The Barbour collection is a good example of why researchers need to be aware of exactly what and how they are searching when they investigate this type of compiled collection.
One approach is to start with a citation of an item in an online collection and track the search result back to the original source records, as described by Elizabeth Shown Mills in her QuickLesson 12: Chasing an Online Record into Its Rabbit Hole.
But since the point of the question here is that an expected record was not found, it might be more appropriate to approach the problem from the opposite direction, and ask How can I determine what records are available in a particular locale? My checklist looks like this:
- Learn what records might have been created in a particular time and place.
- Research which of those records might still exist.
- Research what repositories might hold those records.
- Research which online repositories might hold those records.
This basic list can be refined by adding steps such as Research why the records were created (usually in response to some act or law requiring the records to be collected), Reseach how the records were collected (understanding the mechanics of the process can reveal how the recording and collecting process might have gone awry) and Research how the compilation was made.
The FamilySearch Wiki's article Connecticut Vital Records gives an overview of what records were created. Statewide recording began in 1897; General Compliance did not come about until 1915. For earlier records, one has to go to the town level, where the earliest records are from 1630's (or from the date of the town's creation, if the town is newer). The main article from FamilySearch Wiki article says about the Barbour collection:
Most towns are included. The index is incomplete, however, and is
known to contain errors.
The articles on the Barbour Collection at the FamilySearch Wiki and the Connecticut State Library explain how the collection came into being. The first thing to consider is that for any project of this kind, the compiler may have the goal of assembling a complete collection, but the coverage depends on the compiler's finding skill. Another issue is the form that the collection takes, which may affect how a user can get at the records. The Connecticut State Library says the transcripts were
typed onto printed forms. These form sheets were
then cut, producing 12 small slips from each sheet. The slips for most
towns were then alphabetized and the information was typed a second
time on large sheets of rag paper, which were bound into a separate
volume for each town. The slips for all towns were then interfiled,
forming a statewide alphabetized slip index/abstract of most surviving
town vital records to ca. 1850. Thus, there are two parts of the
Barbour Collection: the slip index, and bound volumes for individual
So we have the original town books (which may not be complete) that were transcribed (by hand) and then typed for the slip files -- and then to make the printed books, typed again. Whenever you have transcriptions or copying, errors can creep in, even with the most diligent transcribers and indexers.
Note too the section on the Connecticut State Library's page that discusses the subtle differences between the slip files and the bound volumes.
The main article on the Family Search Wiki says
On 98 microfilms FHL films starting with film 002887 and the births
are indexed in the IGI.
The FamilySearch catalog record Barbour collection : Connecticut vital records prior to 1850 says that the microfilms are of "original records at the State Library Hartford, Connecticut" which would seem to be the slip file. The bound volumes are also available at the Family History Library and their catalog entry is here.
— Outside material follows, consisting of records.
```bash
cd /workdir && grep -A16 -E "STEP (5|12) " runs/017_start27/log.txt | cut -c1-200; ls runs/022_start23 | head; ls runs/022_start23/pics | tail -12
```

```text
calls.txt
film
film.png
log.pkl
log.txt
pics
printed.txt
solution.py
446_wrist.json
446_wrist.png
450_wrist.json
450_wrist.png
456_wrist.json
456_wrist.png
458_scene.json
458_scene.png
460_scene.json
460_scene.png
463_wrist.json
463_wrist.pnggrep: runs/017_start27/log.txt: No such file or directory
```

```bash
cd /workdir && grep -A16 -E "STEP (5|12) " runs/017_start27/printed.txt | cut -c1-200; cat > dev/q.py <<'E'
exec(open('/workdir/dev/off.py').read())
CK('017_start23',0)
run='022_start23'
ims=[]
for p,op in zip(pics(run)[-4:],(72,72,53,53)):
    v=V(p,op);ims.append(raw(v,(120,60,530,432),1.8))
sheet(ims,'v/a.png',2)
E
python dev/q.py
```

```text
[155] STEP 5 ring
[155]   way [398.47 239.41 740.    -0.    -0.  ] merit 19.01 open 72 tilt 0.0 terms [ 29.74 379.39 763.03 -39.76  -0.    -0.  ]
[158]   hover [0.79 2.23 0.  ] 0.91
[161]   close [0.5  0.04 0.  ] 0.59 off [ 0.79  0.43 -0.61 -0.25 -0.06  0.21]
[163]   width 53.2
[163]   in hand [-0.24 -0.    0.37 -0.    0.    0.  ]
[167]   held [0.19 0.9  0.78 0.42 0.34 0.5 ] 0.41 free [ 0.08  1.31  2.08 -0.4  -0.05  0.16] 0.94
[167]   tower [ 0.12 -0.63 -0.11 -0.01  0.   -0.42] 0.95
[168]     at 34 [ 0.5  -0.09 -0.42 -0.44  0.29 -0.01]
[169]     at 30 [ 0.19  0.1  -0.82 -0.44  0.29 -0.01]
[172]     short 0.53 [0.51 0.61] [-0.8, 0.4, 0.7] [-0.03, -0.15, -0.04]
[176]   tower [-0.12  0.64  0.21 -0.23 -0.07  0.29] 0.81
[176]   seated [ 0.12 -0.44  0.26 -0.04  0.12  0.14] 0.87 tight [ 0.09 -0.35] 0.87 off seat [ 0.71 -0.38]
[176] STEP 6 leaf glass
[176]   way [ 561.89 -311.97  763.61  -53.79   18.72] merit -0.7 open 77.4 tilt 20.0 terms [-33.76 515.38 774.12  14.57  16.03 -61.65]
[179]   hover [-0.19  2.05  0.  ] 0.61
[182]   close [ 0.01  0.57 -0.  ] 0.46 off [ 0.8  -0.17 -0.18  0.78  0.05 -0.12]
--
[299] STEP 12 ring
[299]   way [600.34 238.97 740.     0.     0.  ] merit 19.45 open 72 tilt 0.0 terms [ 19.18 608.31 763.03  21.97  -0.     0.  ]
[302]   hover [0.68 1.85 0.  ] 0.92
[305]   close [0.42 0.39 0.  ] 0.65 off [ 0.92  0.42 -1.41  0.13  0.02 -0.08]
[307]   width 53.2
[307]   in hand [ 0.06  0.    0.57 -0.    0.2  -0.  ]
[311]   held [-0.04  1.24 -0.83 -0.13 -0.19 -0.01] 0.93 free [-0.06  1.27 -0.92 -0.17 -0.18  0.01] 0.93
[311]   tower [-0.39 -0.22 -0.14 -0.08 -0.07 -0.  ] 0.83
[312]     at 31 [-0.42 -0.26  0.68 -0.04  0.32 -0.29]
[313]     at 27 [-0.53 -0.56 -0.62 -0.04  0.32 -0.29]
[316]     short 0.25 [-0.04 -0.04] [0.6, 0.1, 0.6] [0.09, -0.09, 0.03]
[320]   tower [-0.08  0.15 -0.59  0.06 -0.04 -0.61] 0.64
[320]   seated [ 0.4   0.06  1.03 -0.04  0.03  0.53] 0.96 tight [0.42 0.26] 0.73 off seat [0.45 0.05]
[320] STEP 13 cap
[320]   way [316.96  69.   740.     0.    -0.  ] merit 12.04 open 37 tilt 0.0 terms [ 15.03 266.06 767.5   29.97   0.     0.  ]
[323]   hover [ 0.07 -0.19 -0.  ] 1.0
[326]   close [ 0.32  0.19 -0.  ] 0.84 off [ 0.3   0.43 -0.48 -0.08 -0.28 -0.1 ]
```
For any online vendor's collection of these materials, the question must be, is their publication or index of the Barbour collection complete (i.e. do they have a subset of Barbour's subset). On the NEHGS site under search tips it says:
This database currently contains records for 124 towns. There are a
total of 136 towns covered by the Barbour Collection. The remaining
towns will be added to the database in groups of four throughout the
Ancestry.com's About this database cites the 55 bound volumes, so any of the cautions made about the bound volumes such as the regularized spellings would also apply to their database. In addition to that, if their computerized index of any bound volume is generated by OCR (Optical Character Recognition), it is possible that the name that you seek did not get rendered properly by the OCR software. (Example: In some pages of the US City Directory collections, I have observed half pages for which NO index line exists, and half pages where names were not indexed with the proper surname due to parsing errors.)
Jane Devlin's site has BARBOUR COLLECTION
for CT TOWNS: TIPS that address problems with searching the collections.
Users should also be aware that online extractions made by users from either the bound volumes or the slip files will have their own limitations. E.g. one page I found had extractions for dates later than 1800 so the search for the person listed in the question from the 1750s would not be found in such an abstract.
When searches fail, it is important to remember that absence of evidence is not evidence of absence. Searching for a location without any name can be a quick way to determine if a particular town is listed in a collection or not. Ultimately if you want to chase the record all the way back into the rabbit hole, you have to leave behind the finding aids or other compiled sources of information and go back to the original town records from which the compilation was made.
Walking through the principles in Mills' Evidence Analysis Process Map can help users gain new perspective on what they do find online. Her 'rabbit hole' lesson and Do You "Just Trust" Citations Offered by Digital Providers? (posted 25 June 2014) and her followup from 06/26/2014 . . . EE's Take on the Subject can also reveal how the search can go awry, if the user considers what glitches might happen along the path back to the original record.